Welcome to An Artist's Daybook

Welcome,
     I started this blog in order to focus specifically on my practice of keeping an artist's daybook. A few years ago a good friend enlightened me to his practice of keeping an analog photo journal. It's a habit he's maintained for many years and the ease with which he builds his record is inspiring. As a pre-service art educator I intend to communicate to my students the importance of maintaining such a log. 

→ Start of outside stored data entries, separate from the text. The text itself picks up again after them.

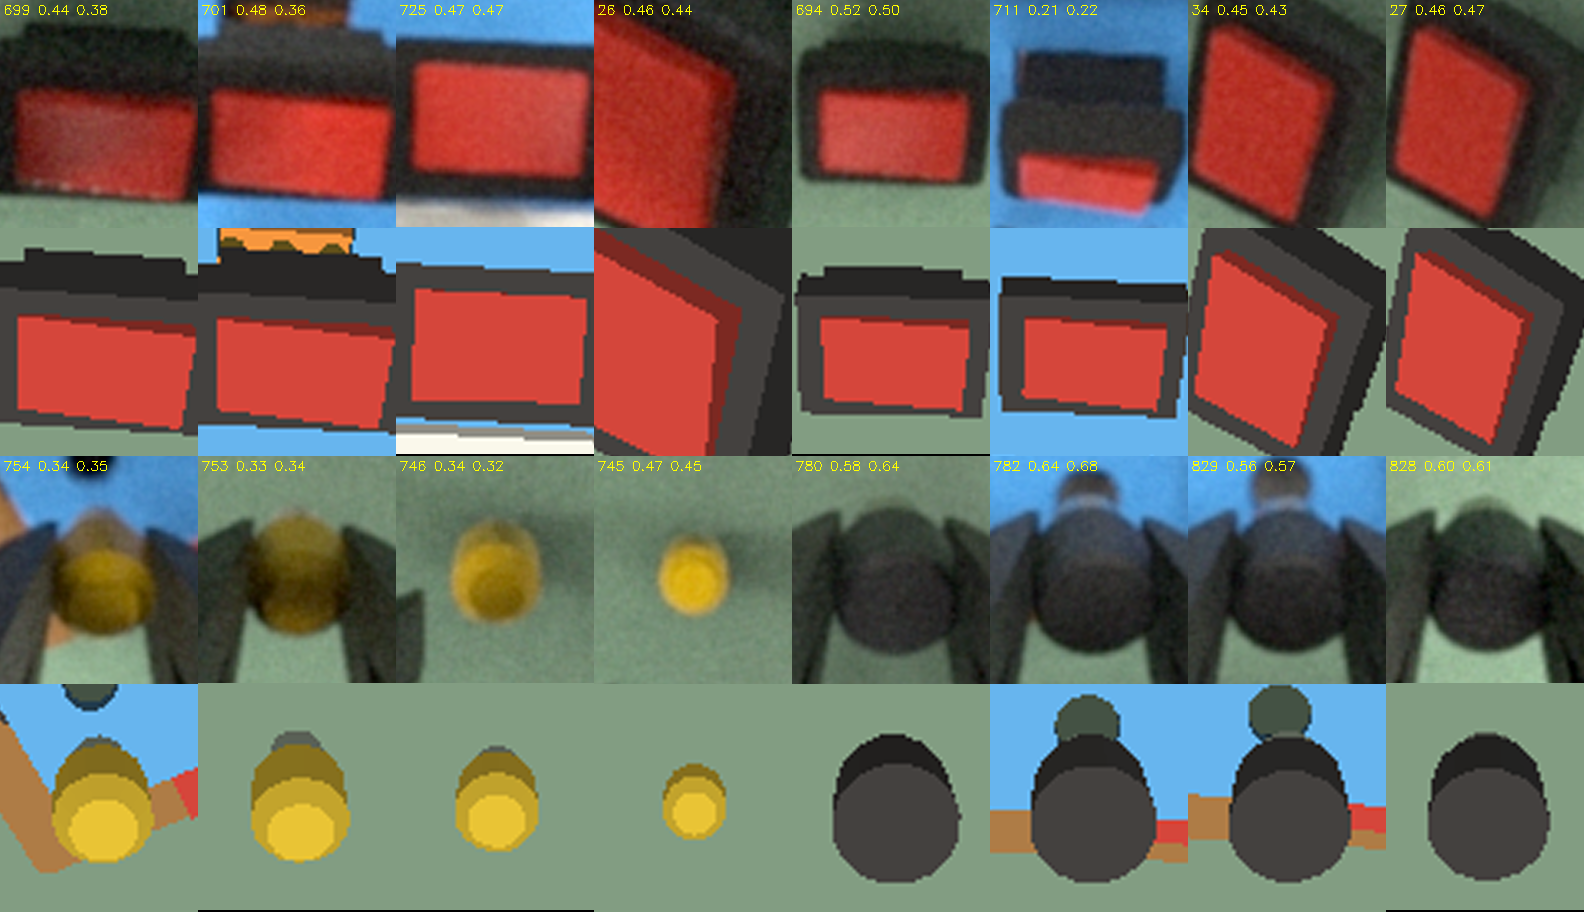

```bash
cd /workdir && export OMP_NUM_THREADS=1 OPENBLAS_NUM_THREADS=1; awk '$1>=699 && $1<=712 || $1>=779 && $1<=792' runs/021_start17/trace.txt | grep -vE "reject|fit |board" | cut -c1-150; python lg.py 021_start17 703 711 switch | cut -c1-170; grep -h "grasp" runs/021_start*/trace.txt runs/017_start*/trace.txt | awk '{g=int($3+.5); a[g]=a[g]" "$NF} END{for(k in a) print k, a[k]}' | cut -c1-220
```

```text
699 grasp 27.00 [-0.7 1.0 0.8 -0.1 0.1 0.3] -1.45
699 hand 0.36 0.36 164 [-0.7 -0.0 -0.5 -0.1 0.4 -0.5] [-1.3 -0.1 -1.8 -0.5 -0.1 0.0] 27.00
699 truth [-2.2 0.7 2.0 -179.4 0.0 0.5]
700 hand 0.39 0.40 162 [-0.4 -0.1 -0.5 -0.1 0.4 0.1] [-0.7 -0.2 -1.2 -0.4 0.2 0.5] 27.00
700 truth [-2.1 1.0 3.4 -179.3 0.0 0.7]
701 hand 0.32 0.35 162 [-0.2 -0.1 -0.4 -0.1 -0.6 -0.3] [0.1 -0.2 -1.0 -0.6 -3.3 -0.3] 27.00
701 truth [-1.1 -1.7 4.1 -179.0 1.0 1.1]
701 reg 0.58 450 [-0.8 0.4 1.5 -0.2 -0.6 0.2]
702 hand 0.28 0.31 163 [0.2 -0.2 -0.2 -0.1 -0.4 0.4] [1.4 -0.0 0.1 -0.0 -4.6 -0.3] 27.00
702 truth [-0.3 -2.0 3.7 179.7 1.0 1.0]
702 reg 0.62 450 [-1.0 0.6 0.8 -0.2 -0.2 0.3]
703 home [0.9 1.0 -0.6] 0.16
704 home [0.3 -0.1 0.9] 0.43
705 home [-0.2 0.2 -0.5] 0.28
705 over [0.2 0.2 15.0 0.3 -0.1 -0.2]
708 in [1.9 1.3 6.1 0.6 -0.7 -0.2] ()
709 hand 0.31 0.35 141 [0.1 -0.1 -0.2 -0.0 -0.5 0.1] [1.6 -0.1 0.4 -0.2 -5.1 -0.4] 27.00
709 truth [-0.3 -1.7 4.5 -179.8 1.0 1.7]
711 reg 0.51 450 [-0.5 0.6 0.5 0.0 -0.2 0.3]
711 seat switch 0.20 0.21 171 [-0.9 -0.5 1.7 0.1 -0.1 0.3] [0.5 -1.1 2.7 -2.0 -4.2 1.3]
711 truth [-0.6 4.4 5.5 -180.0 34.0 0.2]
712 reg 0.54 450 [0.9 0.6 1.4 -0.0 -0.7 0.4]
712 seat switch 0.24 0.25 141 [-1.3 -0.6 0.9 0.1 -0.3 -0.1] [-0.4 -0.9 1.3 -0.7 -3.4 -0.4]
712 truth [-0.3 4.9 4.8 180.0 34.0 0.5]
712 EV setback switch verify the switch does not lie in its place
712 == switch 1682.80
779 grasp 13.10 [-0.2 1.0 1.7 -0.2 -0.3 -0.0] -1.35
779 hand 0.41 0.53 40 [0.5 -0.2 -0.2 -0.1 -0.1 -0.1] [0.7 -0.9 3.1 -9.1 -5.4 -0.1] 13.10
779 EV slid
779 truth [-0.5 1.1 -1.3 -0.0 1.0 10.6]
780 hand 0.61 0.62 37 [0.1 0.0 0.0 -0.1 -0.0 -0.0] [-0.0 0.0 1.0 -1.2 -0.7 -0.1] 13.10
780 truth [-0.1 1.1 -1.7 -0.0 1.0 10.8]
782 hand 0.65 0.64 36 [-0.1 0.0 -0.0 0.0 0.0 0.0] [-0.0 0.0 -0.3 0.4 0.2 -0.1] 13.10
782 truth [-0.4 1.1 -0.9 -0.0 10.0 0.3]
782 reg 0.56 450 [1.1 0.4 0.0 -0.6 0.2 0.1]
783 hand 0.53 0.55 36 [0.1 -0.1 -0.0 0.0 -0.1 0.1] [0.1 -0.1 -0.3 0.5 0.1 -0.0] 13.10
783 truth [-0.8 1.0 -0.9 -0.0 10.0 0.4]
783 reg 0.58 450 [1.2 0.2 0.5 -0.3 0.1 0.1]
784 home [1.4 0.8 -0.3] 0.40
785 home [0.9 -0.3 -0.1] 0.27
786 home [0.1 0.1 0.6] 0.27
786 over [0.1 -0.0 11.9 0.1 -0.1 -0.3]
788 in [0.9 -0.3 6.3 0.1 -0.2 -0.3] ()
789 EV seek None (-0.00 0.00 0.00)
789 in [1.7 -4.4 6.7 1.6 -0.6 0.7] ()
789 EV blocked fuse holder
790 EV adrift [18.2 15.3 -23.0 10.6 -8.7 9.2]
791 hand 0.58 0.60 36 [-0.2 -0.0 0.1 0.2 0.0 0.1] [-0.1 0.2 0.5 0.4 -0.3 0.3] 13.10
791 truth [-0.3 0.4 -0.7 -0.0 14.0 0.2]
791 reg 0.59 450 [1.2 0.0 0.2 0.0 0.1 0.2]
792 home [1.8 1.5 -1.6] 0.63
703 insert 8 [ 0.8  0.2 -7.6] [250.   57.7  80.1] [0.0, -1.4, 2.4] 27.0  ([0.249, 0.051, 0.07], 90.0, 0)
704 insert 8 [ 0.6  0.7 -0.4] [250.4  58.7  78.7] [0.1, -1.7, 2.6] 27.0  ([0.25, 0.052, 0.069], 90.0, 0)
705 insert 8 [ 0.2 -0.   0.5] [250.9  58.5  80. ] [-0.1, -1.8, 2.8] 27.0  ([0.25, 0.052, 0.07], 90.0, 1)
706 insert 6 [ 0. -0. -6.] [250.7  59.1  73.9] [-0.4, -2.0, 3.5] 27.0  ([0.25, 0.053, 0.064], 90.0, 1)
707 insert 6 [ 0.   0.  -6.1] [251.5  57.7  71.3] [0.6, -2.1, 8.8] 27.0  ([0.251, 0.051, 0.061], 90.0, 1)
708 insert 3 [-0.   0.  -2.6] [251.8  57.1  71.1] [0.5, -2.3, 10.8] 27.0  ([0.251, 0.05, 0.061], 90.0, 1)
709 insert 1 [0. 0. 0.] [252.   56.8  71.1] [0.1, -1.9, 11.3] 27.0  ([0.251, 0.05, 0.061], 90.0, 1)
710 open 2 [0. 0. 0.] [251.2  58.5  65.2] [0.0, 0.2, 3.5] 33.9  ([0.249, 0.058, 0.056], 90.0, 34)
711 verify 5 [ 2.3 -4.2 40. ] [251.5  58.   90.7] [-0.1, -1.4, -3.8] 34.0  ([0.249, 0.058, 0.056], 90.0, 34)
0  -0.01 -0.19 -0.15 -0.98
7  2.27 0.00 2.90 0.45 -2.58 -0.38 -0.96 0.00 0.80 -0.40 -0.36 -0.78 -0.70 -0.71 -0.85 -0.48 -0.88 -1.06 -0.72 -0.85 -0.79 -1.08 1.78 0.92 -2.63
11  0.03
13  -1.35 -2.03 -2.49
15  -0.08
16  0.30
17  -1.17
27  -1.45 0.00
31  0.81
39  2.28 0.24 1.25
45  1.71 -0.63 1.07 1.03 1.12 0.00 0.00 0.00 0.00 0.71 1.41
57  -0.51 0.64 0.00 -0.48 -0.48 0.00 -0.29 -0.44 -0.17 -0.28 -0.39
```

     Here I will be posting... anything I want to. This is the only rule I will give my students, that they can enter into their own artist's daybook anything they want to; from poetry to grocery lists, from thumbnail sketches or ideas for projects to doodles having no obvious relevance, from the heaviest thought to the lightest note about the seemingly least consequential of blips on their mental radar; mistakes included. I purposefully chose the term "daybook" as opposed to "journal" or "diary", first, because it's a term used less frequently to describe such things, and second, because those other terms carry specific connotations about their content. Again, anything can go into an artist's daybook. The minutia surrounding those things that would be expected in a journal is what lends context. For example, if I write in my daybook a short poem right after a list of needs for an upcoming trip, followed by a drawing of the view out an open window, I've created the potential for an interesting personally expressive project. If I had omitted the list in favor of the more structured or exclusive forms of a typical journal or sketch diary I might forget the surrounding context of the poem and drawing. Chances are, that trip I had prepared for in some way impacted the poem and drawing I later created.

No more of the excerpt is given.